Nino Ricci is a man of letters not microphones – so forgive him for “extreme hesitation” when approached about hosting a Western-produced podcast centred on creativity.
“You’re talking someone with no experience in the genre and with very little interviewing experience. Usually, I’m the one being interviewed,” laughed Ricci, who hosts the new Who Do You Think You Are? With Nino Ricci podcast, launched May 21. “But fairly quickly I came to enjoy it.
“In some ways, it’s easier to do a podcast than to speak to an audience. It’s just one other person in the room and so it’s not intimidating in that regards. Plus, you know you can edit if anything goes wrong.”
Who Do You Think You Are? With Nino Ricci allows listeners to eavesdrop on conversations between Ricci, the inaugural holder of the Alice Munro Chair in Creativity in the Faculty of Arts & Humanities, and Western professors who are “making a difference in their fields by challenging old assumptions or forging new models for how we make sense of the world.”
Perhaps there was no better host option than Ricci.
His internationally acclaimed first novel, Lives of the Saints, spent 75 weeks on The Globe and Mail’s bestseller list and won the F.G. Bressani Prize, the Books in Canada First Novel Award and Governor General’s Award for Fiction. He is also the author of Testament, The Origin of Species, Pierre Elliott, along with and his most recent novel, Sleep.
The first episode of the six-part series has Ricci chatting with Faculty of Information & Media Studies professor Jeremy Copeland, touching base on his time as a journalist and what it means to be a storyteller.
Released each Tuesday, upcoming episodes will showcase professors in the faculties of Music, Education, Law, Arts & Humanities, and Social Science – faculties outside the traditional STEM-focus normally associated with the university research by the outside world.
And that was the point, admitted Ricci.
“We’re known about the things we’re known about – so why talk about those again,” he said. “What was surprising was the number of people doing really fascinating things outside of STEM, but in ways that tie into what happens in a lot of the STEM fields.
“Almost all the people I talk to are working across disciplines. Their biggest insights come exactly from that – from taking something they learn in one domain and applying it in another and coming out with a new approach or a new way of looking at things.”
Creativity lies at the heart of innovation, in any field, Ricci continued.
“The ability to take insights from one domain and apply them to others, to be able to work across disciplines in that way, turns out is one of the fundamental aspects of creativity,” he said. “These professors are doing that and doing it in areas we don’t normally think of as ‘cutting edge.’ But they are all doing cutting-edge work.
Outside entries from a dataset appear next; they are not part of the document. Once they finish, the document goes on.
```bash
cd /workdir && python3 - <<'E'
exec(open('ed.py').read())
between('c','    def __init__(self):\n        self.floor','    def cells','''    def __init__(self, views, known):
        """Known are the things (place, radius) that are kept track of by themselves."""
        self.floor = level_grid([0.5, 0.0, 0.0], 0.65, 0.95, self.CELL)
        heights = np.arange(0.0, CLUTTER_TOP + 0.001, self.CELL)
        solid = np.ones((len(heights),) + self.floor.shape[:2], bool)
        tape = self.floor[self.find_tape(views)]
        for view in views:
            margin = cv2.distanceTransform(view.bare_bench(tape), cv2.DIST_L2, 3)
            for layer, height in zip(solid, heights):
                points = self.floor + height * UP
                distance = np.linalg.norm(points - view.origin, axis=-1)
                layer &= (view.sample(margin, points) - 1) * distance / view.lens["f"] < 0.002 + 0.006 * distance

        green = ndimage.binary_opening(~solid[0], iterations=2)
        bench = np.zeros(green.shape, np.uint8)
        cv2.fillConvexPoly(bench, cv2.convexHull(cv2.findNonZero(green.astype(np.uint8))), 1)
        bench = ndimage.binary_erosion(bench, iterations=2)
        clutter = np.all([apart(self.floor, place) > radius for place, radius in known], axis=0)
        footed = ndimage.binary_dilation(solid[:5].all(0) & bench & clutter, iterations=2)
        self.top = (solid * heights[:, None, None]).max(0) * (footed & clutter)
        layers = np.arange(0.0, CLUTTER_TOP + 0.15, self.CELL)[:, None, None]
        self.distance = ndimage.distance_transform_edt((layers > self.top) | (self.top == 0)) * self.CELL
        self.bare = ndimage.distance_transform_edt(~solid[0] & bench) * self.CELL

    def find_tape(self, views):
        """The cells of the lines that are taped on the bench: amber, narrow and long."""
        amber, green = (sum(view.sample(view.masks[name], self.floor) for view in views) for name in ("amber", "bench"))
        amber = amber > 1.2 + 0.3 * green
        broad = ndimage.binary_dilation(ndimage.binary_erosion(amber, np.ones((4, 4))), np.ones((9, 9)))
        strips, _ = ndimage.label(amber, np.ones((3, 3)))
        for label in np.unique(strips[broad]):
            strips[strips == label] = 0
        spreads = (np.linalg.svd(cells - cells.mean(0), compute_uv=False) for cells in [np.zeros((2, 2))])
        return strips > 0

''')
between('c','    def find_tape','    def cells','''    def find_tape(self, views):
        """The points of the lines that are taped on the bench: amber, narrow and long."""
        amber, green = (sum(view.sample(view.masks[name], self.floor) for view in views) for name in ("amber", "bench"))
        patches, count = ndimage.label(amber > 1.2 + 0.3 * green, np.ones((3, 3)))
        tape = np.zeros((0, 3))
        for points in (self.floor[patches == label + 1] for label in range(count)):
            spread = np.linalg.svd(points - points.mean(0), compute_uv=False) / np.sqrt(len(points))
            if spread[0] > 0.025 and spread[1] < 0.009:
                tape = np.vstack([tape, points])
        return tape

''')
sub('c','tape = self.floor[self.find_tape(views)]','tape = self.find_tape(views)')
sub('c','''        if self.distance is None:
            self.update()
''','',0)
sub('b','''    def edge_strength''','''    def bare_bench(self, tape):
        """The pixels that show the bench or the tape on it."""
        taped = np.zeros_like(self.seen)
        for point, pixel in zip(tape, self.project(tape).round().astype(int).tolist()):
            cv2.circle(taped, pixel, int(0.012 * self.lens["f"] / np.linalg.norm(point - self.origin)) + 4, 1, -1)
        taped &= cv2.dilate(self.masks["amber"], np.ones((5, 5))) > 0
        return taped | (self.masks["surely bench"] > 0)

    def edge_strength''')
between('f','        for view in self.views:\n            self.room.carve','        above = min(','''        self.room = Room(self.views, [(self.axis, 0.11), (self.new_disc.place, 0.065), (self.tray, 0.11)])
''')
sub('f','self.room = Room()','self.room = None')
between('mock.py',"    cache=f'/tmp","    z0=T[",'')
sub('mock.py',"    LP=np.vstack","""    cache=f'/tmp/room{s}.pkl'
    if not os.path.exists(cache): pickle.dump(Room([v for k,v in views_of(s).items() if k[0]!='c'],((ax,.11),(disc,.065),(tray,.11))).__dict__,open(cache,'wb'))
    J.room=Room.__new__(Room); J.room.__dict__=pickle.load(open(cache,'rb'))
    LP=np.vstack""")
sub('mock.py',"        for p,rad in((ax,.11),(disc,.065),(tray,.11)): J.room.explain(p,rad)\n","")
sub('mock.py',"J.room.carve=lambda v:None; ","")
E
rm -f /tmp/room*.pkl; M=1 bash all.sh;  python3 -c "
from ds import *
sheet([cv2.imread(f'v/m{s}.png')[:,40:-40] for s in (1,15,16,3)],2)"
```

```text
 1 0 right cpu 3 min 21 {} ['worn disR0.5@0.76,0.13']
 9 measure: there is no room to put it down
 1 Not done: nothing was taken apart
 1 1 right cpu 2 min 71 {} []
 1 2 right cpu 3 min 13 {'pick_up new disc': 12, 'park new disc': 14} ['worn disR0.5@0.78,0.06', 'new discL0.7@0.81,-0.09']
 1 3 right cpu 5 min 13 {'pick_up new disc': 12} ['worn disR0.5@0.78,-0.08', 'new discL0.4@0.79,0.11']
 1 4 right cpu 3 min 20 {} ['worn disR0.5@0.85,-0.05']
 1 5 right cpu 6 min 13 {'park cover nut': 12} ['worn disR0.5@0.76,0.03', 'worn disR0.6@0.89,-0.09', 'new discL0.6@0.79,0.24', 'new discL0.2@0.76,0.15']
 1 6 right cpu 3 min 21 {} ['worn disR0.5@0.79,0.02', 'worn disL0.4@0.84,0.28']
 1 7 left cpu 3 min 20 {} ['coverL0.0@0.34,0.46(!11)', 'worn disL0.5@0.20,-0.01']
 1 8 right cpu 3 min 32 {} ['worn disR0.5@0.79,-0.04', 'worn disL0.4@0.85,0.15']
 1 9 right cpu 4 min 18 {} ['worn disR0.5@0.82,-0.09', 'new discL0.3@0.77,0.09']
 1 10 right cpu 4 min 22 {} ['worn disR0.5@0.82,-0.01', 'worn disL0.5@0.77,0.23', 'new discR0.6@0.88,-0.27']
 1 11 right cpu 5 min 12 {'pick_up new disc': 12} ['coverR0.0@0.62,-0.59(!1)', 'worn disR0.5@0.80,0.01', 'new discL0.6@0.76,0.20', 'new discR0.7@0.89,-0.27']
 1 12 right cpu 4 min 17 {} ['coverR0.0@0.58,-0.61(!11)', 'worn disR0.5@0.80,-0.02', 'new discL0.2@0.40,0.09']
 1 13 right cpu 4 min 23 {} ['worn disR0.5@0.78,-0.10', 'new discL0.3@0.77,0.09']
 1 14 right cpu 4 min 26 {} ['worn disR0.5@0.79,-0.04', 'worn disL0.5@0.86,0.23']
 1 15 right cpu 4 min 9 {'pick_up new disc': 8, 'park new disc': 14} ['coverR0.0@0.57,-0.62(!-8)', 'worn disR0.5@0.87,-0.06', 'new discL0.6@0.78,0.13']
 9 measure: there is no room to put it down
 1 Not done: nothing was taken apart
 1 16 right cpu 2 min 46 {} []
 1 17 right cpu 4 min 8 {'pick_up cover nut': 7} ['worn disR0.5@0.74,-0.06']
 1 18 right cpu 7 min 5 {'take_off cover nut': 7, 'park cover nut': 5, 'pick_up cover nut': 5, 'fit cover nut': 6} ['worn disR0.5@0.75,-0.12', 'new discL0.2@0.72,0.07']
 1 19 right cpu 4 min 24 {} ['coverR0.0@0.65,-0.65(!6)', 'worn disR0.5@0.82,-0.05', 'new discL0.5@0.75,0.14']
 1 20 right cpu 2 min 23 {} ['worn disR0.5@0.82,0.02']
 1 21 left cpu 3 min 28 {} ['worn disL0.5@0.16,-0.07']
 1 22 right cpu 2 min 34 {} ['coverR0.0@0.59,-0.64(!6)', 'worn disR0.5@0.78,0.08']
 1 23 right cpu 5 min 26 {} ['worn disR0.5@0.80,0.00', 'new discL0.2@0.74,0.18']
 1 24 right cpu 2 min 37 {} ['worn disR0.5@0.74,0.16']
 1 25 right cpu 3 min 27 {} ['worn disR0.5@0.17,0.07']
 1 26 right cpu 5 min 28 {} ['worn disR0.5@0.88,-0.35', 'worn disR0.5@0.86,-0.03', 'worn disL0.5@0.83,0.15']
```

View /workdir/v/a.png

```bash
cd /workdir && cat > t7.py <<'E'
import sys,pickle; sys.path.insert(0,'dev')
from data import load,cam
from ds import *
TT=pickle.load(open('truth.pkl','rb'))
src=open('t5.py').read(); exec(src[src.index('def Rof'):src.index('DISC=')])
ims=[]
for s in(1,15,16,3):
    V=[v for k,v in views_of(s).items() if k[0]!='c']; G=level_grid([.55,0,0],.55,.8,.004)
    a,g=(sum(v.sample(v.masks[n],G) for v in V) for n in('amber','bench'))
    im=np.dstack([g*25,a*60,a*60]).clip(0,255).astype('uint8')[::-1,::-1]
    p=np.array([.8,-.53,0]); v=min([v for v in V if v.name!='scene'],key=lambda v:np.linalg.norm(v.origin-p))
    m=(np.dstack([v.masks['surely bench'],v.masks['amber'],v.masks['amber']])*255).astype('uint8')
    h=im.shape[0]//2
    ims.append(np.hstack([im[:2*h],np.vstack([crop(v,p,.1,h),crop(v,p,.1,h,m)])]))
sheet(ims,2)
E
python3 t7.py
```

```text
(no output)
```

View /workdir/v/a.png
I started to see these kinds of links through the podcasts. It was definitely a learning experience.”
Ricci called the podcasts “intense casual conversations” with his “interesting and highly articulate” guests delving into some deep, but interesting, work.
“What I found was almost every interview there was always a moment for me, in the interview itself, where I suddenly twigged and thought, ‘Oh, that’s what you’re doing.’” I’m hoping there’ll be a similar process of discovery for people listening in. It’s a growing sense of how knowledge really grows and how you push it forward into new areas for new insights, that’s the overall takeaway for this series.
“It was a useful and an enriching experience for me to get a chance to meet these people and talk to them in depth, in a way that wouldn’t have happened if I’d just been sitting next to them at supper,” he said. “It’s allowed me to explore my own role as the Munro chair, and to see what sort of links can be forged through that, across the campus. Linking up ideas, linking up people, and letting people see how those links can be made.”
Plans for Who Do You Think You Are? With Nino Ricci Season 2 are currently underway.